I think anyone who has read this blog, even just once or twice is aware that sometime in the recent past I experienced a significant spiritual awakening, as it were. I became a Christian, a Follower of Jesus. Now to some that might not be a big deal. they will go, hey great...glad you did then they'll move on to talk about something else.

There are others and this would have INCLUDED me not so long ago who will go: "Aw F*&K! Holy Sh*t, that's all we need on this planet another freaking crackpot Christian". Yep...that is how I would have reacted and then I would have mocked the person mercilessly for being ignorant, weak, a hypocrite, close minded, a "sheep" (a term a buddy and I used to use to describe people who can't think for themselves, we considered Christians SHEEP) and a right wing conservative. Honestly I don't see myself as any of those things, I really don't. I still think for myself, I don't blindly follow any person on this planet. I do however believe what I read in the bible and I follow what it says because I truly believe it is the TRUTH that I have been looking for my entire life: The Word of God. Ultimately and I feel strongly about this, is the key to being a Follower of Christ is LOVE. We must love one another, with out restriction, yes without JUDGEMENT and not hold back.

When Jesus was asked by the religious leaders of his time why he (A Rabbi and highly respected because of his position) would hang out with prostitutes, tax collectors..sinners....the dregs of society at that time, he said that a doctor goes where the sick people are. So that is what he was doing, the people that needed Him and his message were the sick, the poor, criminals, the misguided, those sinners struggling in this big, bad world just like me. So that is why I feel guided to reach out to other addicts...and let's face it, addicts & alcoholics who are really suffering are often not hanging out in church or at Country Clubs.
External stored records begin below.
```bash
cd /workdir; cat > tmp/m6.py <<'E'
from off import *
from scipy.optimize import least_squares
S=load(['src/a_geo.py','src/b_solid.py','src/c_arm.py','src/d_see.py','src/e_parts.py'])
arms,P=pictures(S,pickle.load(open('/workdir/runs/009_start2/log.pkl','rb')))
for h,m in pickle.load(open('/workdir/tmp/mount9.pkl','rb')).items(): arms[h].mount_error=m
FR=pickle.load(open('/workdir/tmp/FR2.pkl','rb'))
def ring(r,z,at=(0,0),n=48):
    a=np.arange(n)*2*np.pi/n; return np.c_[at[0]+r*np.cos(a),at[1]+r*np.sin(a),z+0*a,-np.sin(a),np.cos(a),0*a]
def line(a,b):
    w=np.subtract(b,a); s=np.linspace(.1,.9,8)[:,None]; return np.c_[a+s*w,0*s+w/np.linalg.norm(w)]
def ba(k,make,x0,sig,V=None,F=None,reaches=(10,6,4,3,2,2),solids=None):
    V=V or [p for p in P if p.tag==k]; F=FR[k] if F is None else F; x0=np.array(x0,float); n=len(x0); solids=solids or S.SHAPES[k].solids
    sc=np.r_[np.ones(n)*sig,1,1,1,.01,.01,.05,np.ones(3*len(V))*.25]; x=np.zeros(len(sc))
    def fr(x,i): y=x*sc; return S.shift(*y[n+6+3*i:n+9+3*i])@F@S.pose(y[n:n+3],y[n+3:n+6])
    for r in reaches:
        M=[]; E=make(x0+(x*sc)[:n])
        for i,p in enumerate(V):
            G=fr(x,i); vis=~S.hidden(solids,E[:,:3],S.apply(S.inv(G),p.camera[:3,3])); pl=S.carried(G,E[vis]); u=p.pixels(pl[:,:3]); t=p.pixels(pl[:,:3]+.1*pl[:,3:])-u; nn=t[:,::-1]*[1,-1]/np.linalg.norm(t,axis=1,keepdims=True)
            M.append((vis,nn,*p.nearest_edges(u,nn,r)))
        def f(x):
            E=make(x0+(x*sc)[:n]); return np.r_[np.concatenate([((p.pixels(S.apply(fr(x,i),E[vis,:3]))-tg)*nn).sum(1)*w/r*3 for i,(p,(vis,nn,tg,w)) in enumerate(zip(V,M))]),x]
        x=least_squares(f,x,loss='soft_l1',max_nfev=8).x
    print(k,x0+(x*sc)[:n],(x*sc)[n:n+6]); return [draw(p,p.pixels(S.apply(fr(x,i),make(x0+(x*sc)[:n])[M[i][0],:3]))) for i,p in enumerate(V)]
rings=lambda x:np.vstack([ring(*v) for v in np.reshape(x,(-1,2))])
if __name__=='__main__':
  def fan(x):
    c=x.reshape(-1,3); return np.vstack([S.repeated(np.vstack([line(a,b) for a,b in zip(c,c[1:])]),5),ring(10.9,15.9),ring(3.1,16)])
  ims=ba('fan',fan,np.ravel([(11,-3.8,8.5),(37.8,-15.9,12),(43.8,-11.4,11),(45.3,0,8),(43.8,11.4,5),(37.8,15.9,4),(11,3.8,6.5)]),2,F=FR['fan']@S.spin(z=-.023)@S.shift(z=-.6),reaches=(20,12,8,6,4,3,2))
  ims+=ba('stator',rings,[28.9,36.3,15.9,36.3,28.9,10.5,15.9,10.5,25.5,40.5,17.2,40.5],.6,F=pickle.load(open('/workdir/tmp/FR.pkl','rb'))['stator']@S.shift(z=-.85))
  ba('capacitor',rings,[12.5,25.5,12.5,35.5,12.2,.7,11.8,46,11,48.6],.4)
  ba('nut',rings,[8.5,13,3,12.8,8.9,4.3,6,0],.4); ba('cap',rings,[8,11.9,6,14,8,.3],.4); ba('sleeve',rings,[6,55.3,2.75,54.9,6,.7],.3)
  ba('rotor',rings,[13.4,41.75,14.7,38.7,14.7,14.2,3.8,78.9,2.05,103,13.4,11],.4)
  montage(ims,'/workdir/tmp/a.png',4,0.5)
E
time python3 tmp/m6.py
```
No they are in hospitals, in jail/prison and at various recovery support group meetings so that is where I need to be. That is the connection that got made for me and made it simple to realize that I had to reach out to those who were hurting, whose lives were a train wreck just like my life was.

It really does fit into the life I've been trying to live that focus's on being of service to others. I was hesitant to write much about being a Christian here on the blog because I didn't want to chase the few readers I had away. Ultimately not mentioning it here, well that was living a lie, I couldn't hide what I really believed so you will see posts like this. I'm not trying to tell anyone what they should do, heck i never listened to what others believed myself.

But I will share here what I have found works for me in my life. Since the basic Premise of Shell Shock serenade is to follow my life as a person in recovery, well helping others is a big part of that. And believing that is what makes a difference in this life. It is ultimately loving and reaching out to others that opens people up to change. Those were obvious things for me to accept and get my arms around in day to day life. And it's worked for me so far...

So I'm not entirely sure what I am trying to achieve with this post other then to "come out" I guess and say what I think and feel, whether it's about spiritual matters or not....I don't know if this will become a "Christian" blog...I suspect that it will be what it always has been: a blog about the life of a human being trying to live his life from day to day, including all the ups and downs that go along with it...I hope it continues to be open and honest, to teach and entertain...maybe even enlighten folks perhaps on what it is really like to suffer and feel so isolated and lonely in this big ole mean world and how to over come those very feelings.